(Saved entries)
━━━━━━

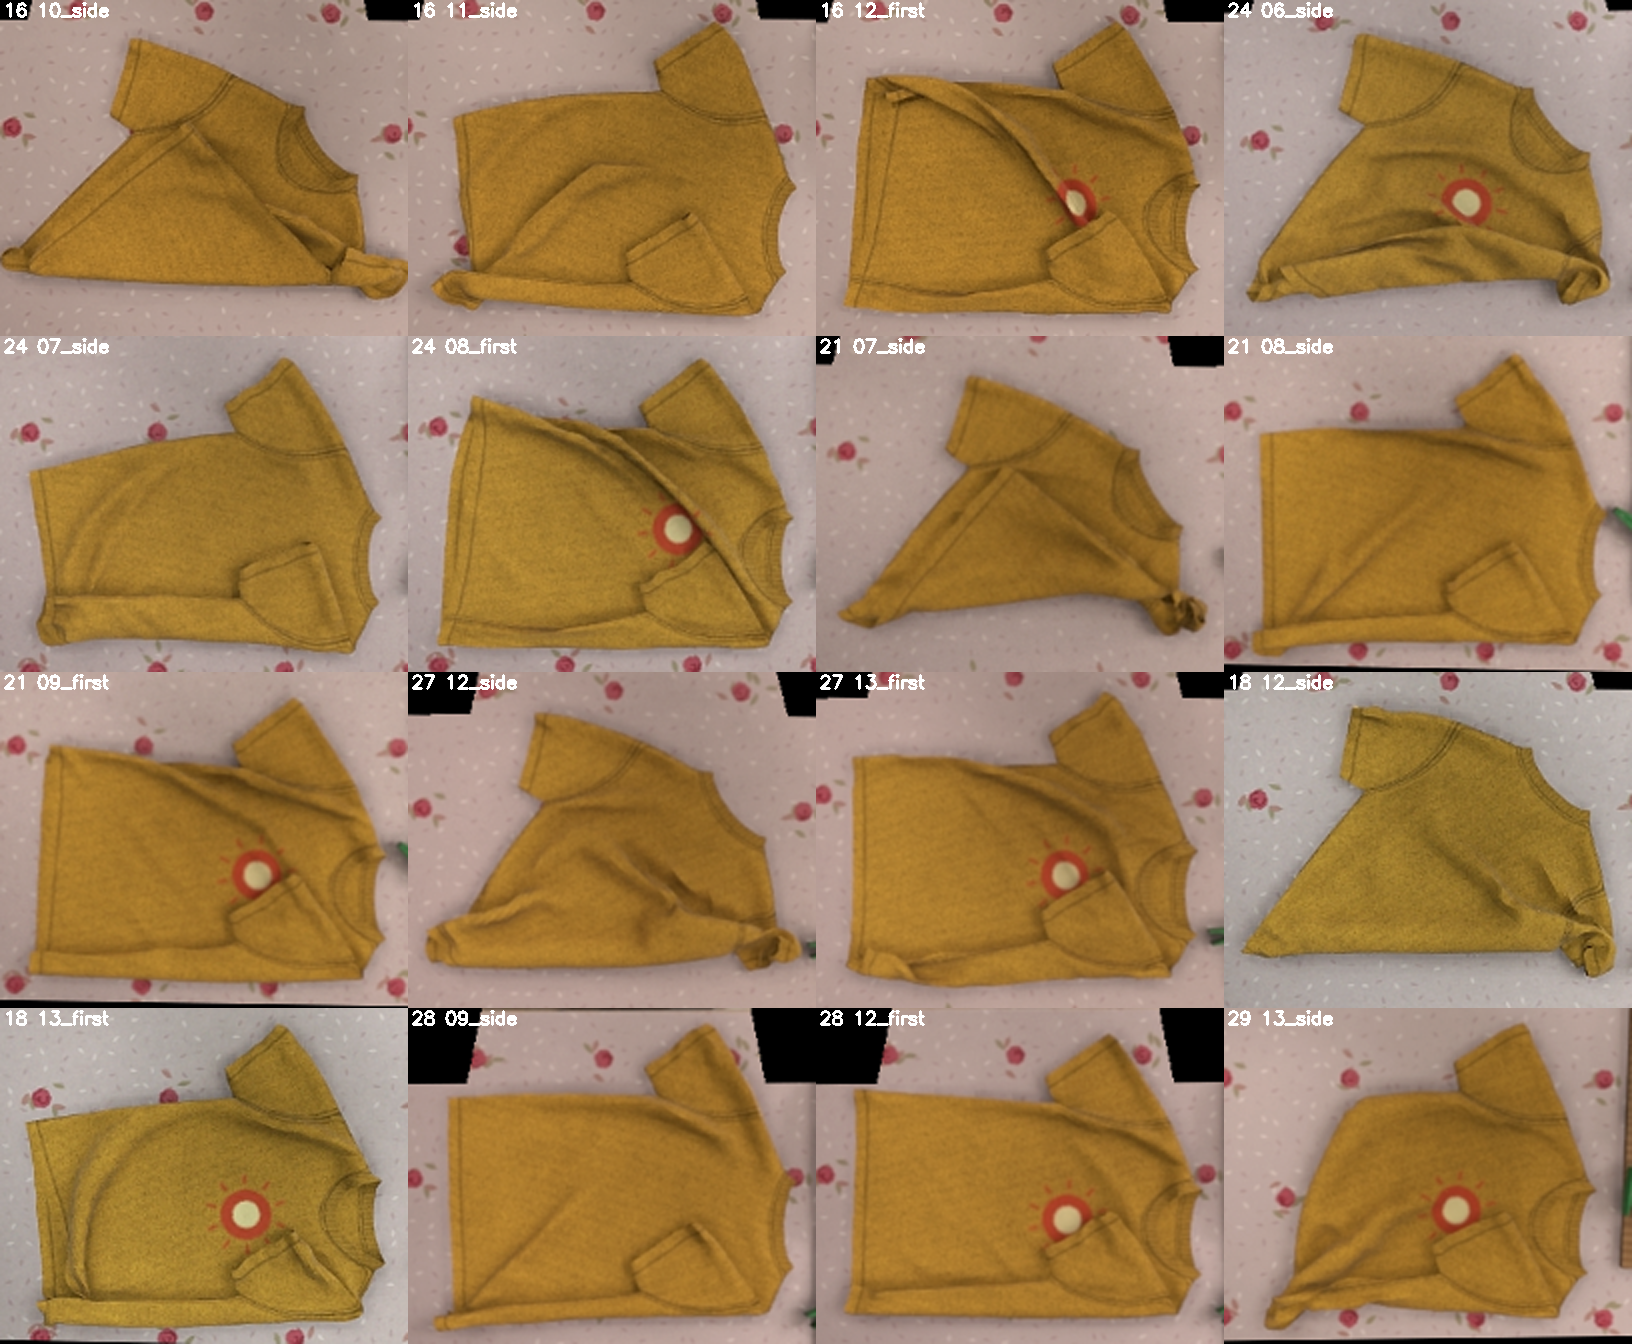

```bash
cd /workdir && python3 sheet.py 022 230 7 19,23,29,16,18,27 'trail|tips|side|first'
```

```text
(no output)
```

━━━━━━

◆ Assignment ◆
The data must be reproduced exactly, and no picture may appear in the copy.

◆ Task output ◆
```bash
cd /workdir && python3 sheet.py 022 230 7 19,23,29,16,18,27 'trail|tips|side|first'
```

```text
(no output)
```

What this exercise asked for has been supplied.